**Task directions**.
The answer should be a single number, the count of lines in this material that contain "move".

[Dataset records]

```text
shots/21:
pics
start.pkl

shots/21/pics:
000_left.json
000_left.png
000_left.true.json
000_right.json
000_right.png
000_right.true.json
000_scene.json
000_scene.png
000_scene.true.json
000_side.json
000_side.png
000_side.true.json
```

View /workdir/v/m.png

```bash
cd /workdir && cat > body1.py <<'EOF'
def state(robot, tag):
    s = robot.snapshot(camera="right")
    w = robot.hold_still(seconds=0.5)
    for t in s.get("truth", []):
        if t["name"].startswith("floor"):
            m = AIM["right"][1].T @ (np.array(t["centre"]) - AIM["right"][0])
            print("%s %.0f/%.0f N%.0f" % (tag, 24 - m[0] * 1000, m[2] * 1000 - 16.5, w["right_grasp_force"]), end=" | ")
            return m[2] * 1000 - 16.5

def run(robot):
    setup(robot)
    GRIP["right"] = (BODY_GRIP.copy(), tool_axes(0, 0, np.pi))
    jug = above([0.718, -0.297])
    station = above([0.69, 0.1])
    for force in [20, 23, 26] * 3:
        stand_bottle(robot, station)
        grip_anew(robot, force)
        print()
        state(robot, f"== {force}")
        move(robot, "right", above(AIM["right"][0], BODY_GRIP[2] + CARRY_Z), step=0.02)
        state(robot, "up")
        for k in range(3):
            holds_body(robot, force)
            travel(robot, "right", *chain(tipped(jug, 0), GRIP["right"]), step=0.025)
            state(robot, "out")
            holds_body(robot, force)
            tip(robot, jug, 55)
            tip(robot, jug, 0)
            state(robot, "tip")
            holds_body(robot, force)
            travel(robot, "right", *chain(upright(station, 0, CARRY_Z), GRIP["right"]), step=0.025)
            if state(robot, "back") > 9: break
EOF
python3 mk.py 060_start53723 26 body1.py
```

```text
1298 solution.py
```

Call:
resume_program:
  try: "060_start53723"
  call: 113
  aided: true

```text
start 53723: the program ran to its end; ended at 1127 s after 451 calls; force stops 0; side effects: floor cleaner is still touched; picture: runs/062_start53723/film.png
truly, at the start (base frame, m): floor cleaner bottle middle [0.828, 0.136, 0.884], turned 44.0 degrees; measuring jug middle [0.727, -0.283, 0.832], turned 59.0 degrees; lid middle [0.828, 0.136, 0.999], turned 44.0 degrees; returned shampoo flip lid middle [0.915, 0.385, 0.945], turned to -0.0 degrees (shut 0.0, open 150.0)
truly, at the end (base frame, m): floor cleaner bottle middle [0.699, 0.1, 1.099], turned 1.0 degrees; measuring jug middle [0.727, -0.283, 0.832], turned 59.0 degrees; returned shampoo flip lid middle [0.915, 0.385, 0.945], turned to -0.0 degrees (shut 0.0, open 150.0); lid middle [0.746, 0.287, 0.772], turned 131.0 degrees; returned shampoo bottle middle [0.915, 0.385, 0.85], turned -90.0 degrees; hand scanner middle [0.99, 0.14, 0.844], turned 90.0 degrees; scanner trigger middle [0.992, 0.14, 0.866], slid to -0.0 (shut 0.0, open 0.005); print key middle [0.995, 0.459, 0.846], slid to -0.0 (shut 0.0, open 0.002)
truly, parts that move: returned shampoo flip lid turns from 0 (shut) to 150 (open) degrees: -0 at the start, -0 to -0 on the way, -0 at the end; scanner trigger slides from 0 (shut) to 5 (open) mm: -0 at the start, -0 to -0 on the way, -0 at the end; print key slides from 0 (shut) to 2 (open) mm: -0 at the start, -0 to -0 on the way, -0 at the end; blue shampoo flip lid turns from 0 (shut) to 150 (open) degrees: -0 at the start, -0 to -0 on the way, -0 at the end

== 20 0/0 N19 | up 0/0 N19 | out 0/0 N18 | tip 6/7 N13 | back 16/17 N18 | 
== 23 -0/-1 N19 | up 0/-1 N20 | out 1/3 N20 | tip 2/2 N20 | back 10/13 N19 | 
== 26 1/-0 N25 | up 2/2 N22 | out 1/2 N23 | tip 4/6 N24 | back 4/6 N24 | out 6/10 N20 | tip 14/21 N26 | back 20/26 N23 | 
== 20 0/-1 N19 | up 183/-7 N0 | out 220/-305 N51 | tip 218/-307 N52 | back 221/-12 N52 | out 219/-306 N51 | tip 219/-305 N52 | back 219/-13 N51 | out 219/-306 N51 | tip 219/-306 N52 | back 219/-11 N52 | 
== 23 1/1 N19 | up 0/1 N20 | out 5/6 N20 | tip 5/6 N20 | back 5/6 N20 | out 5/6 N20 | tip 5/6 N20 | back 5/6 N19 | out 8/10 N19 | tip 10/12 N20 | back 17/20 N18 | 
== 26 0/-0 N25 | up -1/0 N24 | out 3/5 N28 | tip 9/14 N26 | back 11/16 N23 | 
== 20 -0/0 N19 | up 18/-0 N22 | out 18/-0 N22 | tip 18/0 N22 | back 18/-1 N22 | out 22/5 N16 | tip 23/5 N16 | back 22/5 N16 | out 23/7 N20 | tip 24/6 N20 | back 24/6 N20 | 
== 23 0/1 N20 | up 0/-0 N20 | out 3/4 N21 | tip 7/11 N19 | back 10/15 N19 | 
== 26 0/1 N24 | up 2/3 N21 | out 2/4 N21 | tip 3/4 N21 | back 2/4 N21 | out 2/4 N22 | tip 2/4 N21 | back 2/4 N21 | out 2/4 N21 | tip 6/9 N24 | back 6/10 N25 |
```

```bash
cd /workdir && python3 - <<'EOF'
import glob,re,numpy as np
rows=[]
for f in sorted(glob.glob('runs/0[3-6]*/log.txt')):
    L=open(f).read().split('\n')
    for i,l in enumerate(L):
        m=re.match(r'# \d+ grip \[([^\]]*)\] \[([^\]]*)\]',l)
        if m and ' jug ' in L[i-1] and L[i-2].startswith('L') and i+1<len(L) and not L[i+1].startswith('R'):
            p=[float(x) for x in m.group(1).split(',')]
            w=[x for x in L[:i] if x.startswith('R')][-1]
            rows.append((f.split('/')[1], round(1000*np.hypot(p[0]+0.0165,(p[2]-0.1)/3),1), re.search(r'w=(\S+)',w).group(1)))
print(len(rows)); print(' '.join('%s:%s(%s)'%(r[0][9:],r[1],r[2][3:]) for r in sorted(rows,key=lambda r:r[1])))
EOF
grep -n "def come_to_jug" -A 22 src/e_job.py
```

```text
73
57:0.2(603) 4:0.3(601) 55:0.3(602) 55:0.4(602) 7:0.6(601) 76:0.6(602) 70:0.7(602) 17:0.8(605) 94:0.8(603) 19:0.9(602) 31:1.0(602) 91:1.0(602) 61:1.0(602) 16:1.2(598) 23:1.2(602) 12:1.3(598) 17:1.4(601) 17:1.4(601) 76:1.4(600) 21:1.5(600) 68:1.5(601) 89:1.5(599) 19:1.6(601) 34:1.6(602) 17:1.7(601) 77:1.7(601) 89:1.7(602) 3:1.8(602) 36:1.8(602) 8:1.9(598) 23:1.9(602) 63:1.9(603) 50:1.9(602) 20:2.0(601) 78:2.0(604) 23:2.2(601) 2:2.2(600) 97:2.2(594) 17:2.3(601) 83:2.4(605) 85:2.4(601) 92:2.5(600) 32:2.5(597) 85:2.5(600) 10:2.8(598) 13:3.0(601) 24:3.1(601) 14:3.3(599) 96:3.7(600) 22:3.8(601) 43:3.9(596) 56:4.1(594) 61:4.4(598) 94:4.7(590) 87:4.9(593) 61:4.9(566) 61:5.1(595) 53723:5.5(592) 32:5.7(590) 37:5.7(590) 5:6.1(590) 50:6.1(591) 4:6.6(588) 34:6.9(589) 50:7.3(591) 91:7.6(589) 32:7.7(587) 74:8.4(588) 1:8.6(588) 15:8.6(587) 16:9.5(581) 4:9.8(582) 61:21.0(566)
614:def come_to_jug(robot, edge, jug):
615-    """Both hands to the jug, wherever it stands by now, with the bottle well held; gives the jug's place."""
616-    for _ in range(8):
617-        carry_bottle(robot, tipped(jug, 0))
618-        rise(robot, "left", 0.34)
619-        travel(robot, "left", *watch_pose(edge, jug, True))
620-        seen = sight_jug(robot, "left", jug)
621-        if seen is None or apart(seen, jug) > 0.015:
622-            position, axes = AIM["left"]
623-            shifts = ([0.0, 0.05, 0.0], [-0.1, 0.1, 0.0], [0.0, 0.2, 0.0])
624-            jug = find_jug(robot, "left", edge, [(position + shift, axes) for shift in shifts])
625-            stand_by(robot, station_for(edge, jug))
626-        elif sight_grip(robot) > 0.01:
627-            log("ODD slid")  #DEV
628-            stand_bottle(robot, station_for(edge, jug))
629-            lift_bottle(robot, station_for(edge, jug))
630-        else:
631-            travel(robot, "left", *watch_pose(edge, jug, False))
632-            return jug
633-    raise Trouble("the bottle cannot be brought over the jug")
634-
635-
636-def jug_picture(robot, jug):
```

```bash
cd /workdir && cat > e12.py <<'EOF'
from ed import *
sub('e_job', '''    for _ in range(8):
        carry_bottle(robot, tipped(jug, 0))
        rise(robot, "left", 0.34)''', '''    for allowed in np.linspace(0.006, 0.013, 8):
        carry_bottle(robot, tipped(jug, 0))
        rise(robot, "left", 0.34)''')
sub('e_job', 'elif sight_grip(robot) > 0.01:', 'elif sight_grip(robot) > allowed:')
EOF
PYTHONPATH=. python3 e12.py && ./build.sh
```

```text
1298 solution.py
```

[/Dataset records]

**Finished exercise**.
2